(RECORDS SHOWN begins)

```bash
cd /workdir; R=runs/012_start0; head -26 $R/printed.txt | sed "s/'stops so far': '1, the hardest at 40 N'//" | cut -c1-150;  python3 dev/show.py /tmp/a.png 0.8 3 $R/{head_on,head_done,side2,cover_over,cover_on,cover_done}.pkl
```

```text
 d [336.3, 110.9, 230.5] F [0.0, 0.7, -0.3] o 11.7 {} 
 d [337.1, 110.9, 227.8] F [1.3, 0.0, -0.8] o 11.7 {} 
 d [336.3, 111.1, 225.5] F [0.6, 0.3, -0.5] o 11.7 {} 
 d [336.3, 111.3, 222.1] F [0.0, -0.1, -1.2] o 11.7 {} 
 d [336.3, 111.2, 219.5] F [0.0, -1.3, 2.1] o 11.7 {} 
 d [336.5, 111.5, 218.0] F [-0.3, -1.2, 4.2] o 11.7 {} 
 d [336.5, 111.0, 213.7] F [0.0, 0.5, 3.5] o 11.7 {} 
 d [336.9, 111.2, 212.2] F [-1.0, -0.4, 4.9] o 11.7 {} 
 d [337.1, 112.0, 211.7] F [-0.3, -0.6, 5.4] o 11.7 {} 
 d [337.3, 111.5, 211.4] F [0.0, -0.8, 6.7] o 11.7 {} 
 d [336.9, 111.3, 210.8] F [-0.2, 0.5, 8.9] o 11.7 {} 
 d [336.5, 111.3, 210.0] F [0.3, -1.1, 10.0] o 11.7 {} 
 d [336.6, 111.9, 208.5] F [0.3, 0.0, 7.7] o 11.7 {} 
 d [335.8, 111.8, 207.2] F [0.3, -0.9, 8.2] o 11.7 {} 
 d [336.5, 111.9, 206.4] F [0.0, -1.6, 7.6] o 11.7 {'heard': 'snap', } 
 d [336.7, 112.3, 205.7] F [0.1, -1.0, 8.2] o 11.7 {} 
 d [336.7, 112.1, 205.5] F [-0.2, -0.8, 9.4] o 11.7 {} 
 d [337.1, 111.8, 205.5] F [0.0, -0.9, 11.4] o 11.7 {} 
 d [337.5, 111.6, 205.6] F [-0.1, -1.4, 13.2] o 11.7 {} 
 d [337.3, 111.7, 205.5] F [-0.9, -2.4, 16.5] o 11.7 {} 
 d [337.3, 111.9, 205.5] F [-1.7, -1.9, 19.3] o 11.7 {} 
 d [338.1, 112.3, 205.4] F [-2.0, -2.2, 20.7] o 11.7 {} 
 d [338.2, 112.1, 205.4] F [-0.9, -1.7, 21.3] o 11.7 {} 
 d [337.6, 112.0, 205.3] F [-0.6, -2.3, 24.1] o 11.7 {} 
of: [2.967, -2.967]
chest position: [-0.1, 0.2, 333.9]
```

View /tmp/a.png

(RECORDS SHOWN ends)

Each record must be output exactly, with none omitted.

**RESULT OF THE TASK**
```bash
cd /workdir; R=runs/012_start0; head -26 $R/printed.txt | sed "s/'stops so far': '1, the hardest at 40 N'//" | cut -c1-150;  python3 dev/show.py /tmp/a.png 0.8 3 $R/{head_on,head_done,side2,cover_over,cover_on,cover_done}.pkl
```

```text
 d [336.3, 110.9, 230.5] F [0.0, 0.7, -0.3] o 11.7 {} 
 d [337.1, 110.9, 227.8] F [1.3, 0.0, -0.8] o 11.7 {} 
 d [336.3, 111.1, 225.5] F [0.6, 0.3, -0.5] o 11.7 {} 
 d [336.3, 111.3, 222.1] F [0.0, -0.1, -1.2] o 11.7 {} 
 d [336.3, 111.2, 219.5] F [0.0, -1.3, 2.1] o 11.7 {} 
 d [336.5, 111.5, 218.0] F [-0.3, -1.2, 4.2] o 11.7 {} 
 d [336.5, 111.0, 213.7] F [0.0, 0.5, 3.5] o 11.7 {} 
 d [336.9, 111.2, 212.2] F [-1.0, -0.4, 4.9] o 11.7 {} 
 d [337.1, 112.0, 211.7] F [-0.3, -0.6, 5.4] o 11.7 {} 
 d [337.3, 111.5, 211.4] F [0.0, -0.8, 6.7] o 11.7 {} 
 d [336.9, 111.3, 210.8] F [-0.2, 0.5, 8.9] o 11.7 {} 
 d [336.5, 111.3, 210.0] F [0.3, -1.1, 10.0] o 11.7 {} 
 d [336.6, 111.9, 208.5] F [0.3, 0.0, 7.7] o 11.7 {} 
 d [335.8, 111.8, 207.2] F [0.3, -0.9, 8.2] o 11.7 {} 
 d [336.5, 111.9, 206.4] F [0.0, -1.6, 7.6] o 11.7 {'heard': 'snap', } 
 d [336.7, 112.3, 205.7] F [0.1, -1.0, 8.2] o 11.7 {} 
 d [336.7, 112.1, 205.5] F [-0.2, -0.8, 9.4] o 11.7 {} 
 d [337.1, 111.8, 205.5] F [0.0, -0.9, 11.4] o 11.7 {} 
 d [337.5, 111.6, 205.6] F [-0.1, -1.4, 13.2] o 11.7 {} 
 d [337.3, 111.7, 205.5] F [-0.9, -2.4, 16.5] o 11.7 {} 
 d [337.3, 111.9, 205.5] F [-1.7, -1.9, 19.3] o 11.7 {} 
 d [338.1, 112.3, 205.4] F [-2.0, -2.2, 20.7] o 11.7 {} 
 d [338.2, 112.1, 205.4] F [-0.9, -1.7, 21.3] o 11.7 {} 
 d [337.6, 112.0, 205.3] F [-0.6, -2.3, 24.1] o 11.7 {} 
of: [2.967, -2.967]
chest position: [-0.1, 0.2, 333.9]
```

View /tmp/a.png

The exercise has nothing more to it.